Investment bank, asset allocation firm create new corporate bond index

Buy-side financial institutions well understand that benchmarks are a key tool used to assess the performance of investments, which corporations cataloged through financial records management. Recently, two well-known industries launched a benchmark, of sorts, to help companies with investment risk management.

Banking conglomerate Citi and Research Affiliates, a fundamental indexing specialist, inaugurated RAFI World Corporate Investment-Grade Bond Index, Investment and Pensions Europe reported. The initiative was formulated in order to help advance smart-beta concepts for financial services firms.

According to the news source, there are two ways in which the index measures bonds – through long-term assets and cash flow. The former weighs assets that bondholders have a claim on, while the latter measures debt service capacity.

The value of these indices are then calculated by Citi through the indexing method that Research Affiliates helped formulate

It’s this methodology that sets this index apart from other methods. For example, Investment and Pensions Europe indicated that it substantially lowers the debt-to-equity ratio as it relates to the market capitalization that’s weighted by Merrill Lynch, moving from 0.8 percent to 0.7 percent. Meanwhile, the debt-to-cash flow ratio drops to just under 6.5 percent from approximately 8 percent.

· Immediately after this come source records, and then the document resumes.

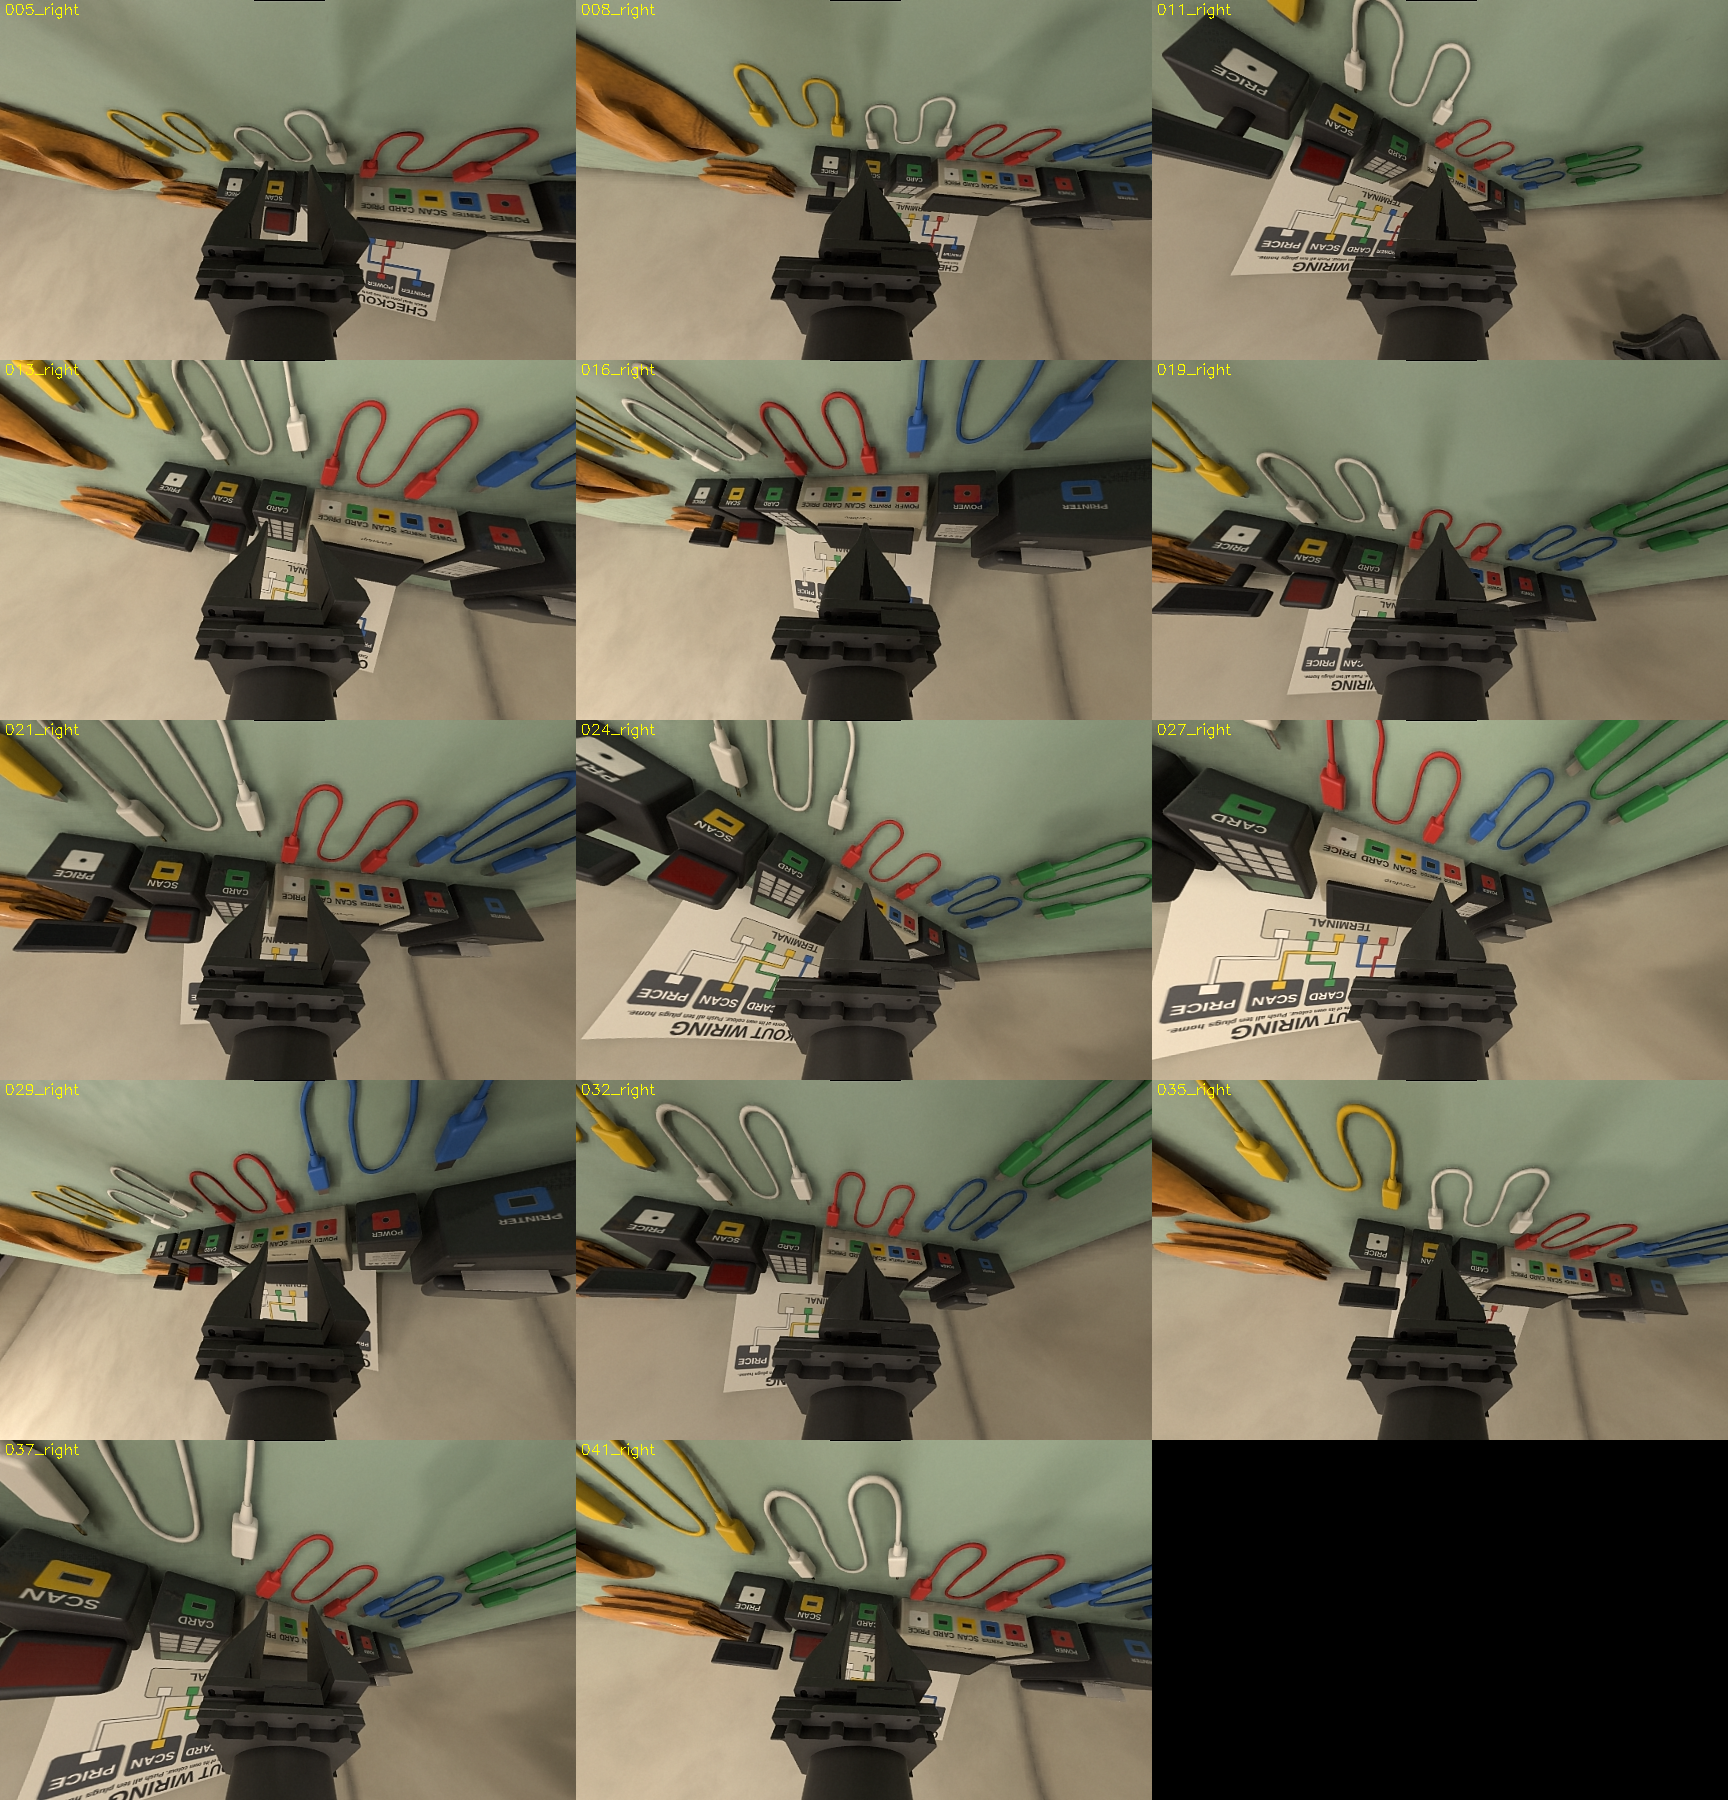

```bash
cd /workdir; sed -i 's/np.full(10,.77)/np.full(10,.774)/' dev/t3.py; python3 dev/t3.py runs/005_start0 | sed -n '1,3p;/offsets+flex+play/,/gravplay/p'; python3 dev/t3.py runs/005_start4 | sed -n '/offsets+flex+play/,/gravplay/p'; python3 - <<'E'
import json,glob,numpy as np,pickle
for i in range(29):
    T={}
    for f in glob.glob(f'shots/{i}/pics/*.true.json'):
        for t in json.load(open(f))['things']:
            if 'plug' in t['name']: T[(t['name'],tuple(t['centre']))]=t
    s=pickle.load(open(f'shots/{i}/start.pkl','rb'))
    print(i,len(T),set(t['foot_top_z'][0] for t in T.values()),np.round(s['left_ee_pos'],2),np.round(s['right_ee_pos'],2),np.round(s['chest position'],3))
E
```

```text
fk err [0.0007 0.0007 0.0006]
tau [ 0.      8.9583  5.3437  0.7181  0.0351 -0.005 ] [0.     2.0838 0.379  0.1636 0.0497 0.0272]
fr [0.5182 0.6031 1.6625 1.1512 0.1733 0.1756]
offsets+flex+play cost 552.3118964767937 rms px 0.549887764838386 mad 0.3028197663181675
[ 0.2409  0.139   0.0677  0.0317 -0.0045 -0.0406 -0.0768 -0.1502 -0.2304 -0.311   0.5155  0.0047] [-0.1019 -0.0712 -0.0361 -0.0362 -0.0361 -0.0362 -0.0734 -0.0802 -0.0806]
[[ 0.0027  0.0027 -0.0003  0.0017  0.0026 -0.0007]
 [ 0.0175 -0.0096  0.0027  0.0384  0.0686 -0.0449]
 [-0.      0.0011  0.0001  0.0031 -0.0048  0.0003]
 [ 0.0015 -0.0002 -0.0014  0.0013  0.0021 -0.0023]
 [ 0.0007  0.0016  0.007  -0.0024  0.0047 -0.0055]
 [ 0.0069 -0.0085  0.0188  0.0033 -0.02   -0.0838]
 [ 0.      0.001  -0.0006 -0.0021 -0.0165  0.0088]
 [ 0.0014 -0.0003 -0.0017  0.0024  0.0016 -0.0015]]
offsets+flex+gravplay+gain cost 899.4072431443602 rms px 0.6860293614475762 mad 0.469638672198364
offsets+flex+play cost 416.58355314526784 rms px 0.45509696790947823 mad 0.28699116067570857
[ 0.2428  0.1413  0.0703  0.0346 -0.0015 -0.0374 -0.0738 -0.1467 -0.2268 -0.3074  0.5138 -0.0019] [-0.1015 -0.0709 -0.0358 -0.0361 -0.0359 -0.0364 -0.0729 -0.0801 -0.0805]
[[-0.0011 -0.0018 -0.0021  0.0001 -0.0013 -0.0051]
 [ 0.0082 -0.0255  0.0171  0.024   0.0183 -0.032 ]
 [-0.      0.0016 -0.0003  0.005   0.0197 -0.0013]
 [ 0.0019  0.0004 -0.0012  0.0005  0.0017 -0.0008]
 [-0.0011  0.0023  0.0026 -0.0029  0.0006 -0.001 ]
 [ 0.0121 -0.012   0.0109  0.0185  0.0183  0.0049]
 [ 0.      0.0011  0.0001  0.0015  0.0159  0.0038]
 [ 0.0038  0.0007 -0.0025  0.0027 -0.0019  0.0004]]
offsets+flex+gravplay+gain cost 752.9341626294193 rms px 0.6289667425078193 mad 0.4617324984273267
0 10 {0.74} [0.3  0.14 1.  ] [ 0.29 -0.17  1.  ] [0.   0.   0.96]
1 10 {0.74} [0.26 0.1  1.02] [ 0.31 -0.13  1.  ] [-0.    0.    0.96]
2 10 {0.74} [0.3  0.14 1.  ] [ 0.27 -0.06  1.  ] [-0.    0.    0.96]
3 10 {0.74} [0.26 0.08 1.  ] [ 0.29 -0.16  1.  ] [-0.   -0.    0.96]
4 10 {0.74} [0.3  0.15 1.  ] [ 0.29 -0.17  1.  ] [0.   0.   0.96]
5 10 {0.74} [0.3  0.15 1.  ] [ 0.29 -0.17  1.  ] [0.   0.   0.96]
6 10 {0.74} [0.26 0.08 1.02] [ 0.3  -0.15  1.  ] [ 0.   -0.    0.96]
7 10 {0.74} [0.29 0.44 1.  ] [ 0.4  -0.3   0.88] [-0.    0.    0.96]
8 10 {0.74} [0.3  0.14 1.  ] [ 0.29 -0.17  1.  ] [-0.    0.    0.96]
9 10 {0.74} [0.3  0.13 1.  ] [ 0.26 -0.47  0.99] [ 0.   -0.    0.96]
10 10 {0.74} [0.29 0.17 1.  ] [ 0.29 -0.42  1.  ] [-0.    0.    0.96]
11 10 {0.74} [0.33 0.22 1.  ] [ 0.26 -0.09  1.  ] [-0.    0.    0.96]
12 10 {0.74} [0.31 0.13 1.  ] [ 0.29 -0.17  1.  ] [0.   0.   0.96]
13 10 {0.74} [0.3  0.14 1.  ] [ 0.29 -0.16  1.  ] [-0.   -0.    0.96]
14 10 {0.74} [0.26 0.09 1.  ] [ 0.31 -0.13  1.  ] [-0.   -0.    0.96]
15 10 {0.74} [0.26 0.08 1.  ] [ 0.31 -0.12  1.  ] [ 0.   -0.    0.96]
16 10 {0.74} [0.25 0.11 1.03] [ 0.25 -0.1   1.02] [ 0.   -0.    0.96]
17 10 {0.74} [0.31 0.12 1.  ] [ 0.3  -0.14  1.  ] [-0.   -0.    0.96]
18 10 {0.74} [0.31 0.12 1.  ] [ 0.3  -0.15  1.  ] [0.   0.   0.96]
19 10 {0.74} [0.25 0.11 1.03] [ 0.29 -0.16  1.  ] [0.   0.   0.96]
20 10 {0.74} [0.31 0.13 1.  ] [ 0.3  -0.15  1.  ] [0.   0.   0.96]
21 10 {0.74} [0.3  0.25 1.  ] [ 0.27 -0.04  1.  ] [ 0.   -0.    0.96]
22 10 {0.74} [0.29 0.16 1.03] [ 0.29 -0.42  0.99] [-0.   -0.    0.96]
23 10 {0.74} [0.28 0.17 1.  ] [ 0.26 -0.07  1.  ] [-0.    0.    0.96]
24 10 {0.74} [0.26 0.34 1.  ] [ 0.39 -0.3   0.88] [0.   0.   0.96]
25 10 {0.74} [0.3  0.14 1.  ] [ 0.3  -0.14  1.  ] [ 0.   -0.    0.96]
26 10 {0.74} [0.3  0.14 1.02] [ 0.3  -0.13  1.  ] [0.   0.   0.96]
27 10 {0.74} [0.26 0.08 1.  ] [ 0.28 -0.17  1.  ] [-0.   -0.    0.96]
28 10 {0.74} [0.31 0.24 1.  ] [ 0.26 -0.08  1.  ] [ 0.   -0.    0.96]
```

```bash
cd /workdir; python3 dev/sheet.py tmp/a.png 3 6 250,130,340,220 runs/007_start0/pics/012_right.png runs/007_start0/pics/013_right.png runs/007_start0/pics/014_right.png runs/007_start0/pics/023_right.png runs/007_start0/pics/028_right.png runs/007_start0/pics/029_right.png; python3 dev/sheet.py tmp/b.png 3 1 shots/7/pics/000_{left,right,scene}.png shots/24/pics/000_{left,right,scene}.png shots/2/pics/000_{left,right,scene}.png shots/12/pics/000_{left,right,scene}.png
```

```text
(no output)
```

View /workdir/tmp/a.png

“Traditional bond indices, which give the largest weights to the biggest debtors, are great tools for benchmarking performance,” Rob Arnott, CEO at Research Affiliates, told the online business and investment news resource. “But they are suboptimal as the basis for investment funds.”

Shane Shepherd, vice president and head of fixed income research for the Newport Beach, Calif.-based asset allocation firm, noted that companies that use the index will be pleased with it.

“This new index offers lower credit risk, lower volatility and better risk-adjusted returns over full market cycles than traditional market value-weighted indices,” said Shepherd.

Accurate benchmarks are crucial for strategic management, which is why the alleged manipulation of the London Interbank Offered Rate has gripped the financial services industry. In the latest developments, three former Barclays employees were charged on suspicions they may have been involved in the scandal.